Re your comment below:

> This sounds very familiar to me, too, but I couldn't
> find it while
> flipping through Chandler Speaking. However, it
> occurred to me that
> Bill Pronzini said something very similar when
> discussing writing his
> Nameless Detective and how he finally had to give
> him a first name,
> Bill, when writing one of his collaborations,
> Twospot, with Collin
> Wilcox, in order to avoid the problem you mention.
> Pronzini talks about
> why his detective is Nameless in the preface to
> Casefiles (even denying
> that he is trying to capitalize on the Continental
> Op), but I'm pretty
> sure he discussed the problem that led to naming
> Nameless at greater
> length somewhere else (which, I think, included an
> example very much
> like yours -- the need for a name to address when
> Wilcox's Lieutenant
> Hastings talked to Nameless on the phone).
> Unfortunately, I don't
> remember where.

It's interesting that Chandler would pooh-pooh the idea of a nameless first person narrator, since his first story written in the first person, "Finger Man," featured a nameless narrator.
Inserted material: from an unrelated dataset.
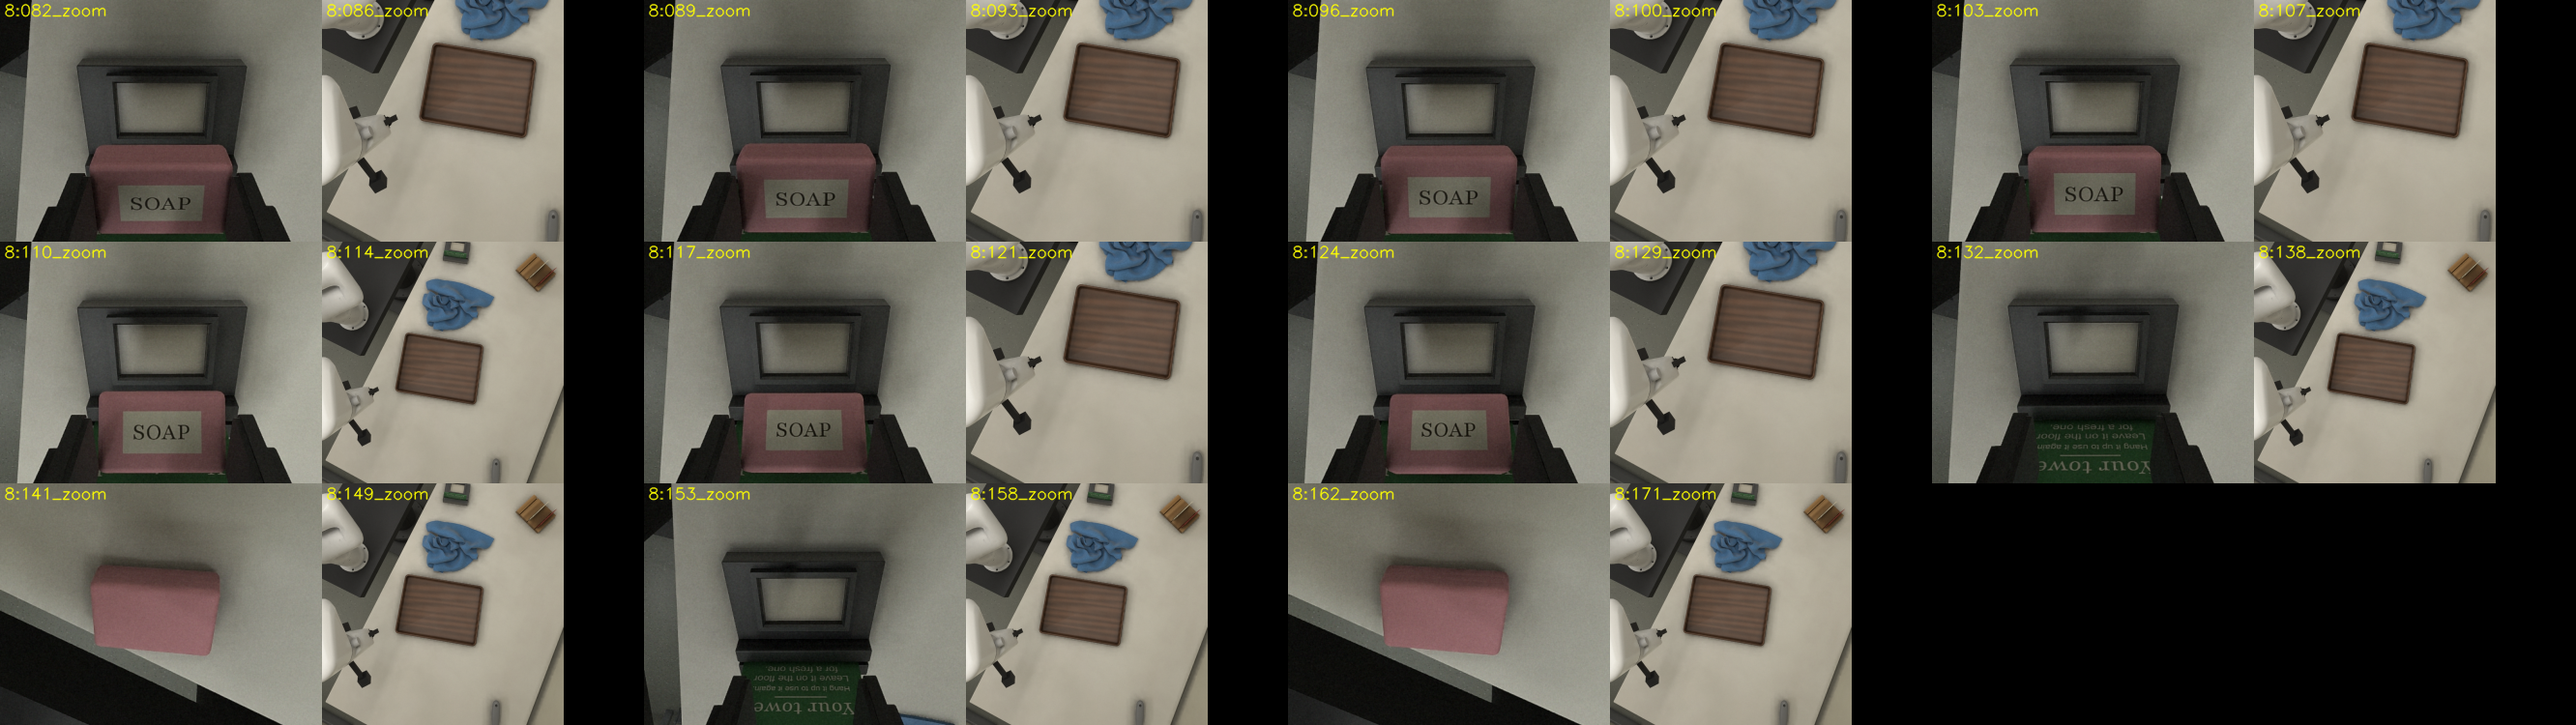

Chandler's first PI character was a Chicago detective named Mallory, who comes to Los Angeles for one case
(Chandler's very first story, "Blackmailers Don't Shoot"), and stays on for a second "Smart-Aleck Kill."
 These were written in the third person.

He then decided to develop a new first-person character, similar to Mallory, but who operated out of LA rather than Chicago. In the first story, as I said, he wasn't named. A few stories later, he was referred to as "Carmady." When Chandler moved from BLACK MASK to DIME DETECTIVE, he took the character with him, but changed his name to John Dalmas. Whe he graduated to novels, of course, Carmady/Dalmas became Philip Marlowe.

Two of the Carmady stories, "Finger Man" and
"Goldfish," and two of the Dalmas stories, "Red Wind" and "Trouble Is My Business," were reprinted in THE SIMPLE ART OF MURDER with the names changed to "Philip Marlowe" (or in the case of "Finger Man," the name
"Philip Marlowe" inserted). All of the other Carmady/Dalmas stories were combined and expanded into Marlowe novels.

Because of an experience I had, I've often wondered whether Carmady's going unnamed in "Finger Man" might have been inadvertent. In the first story I wrote about a character named Dan Sullivan, I fully intended to refer to the character by name, but when I was reading over what I regarded as my final draft, I realized that Dan, who narrates the story, never refers to himself by name. And I tried to include, all attempts just seemed like obviously shoe-horning the information in, so I just sent it out, and have been very careful to make sure Dan gets referred to by name in all subsequent stories.

In other words, it's a lot easier to forget to mention the name of a first person narrator than people realize.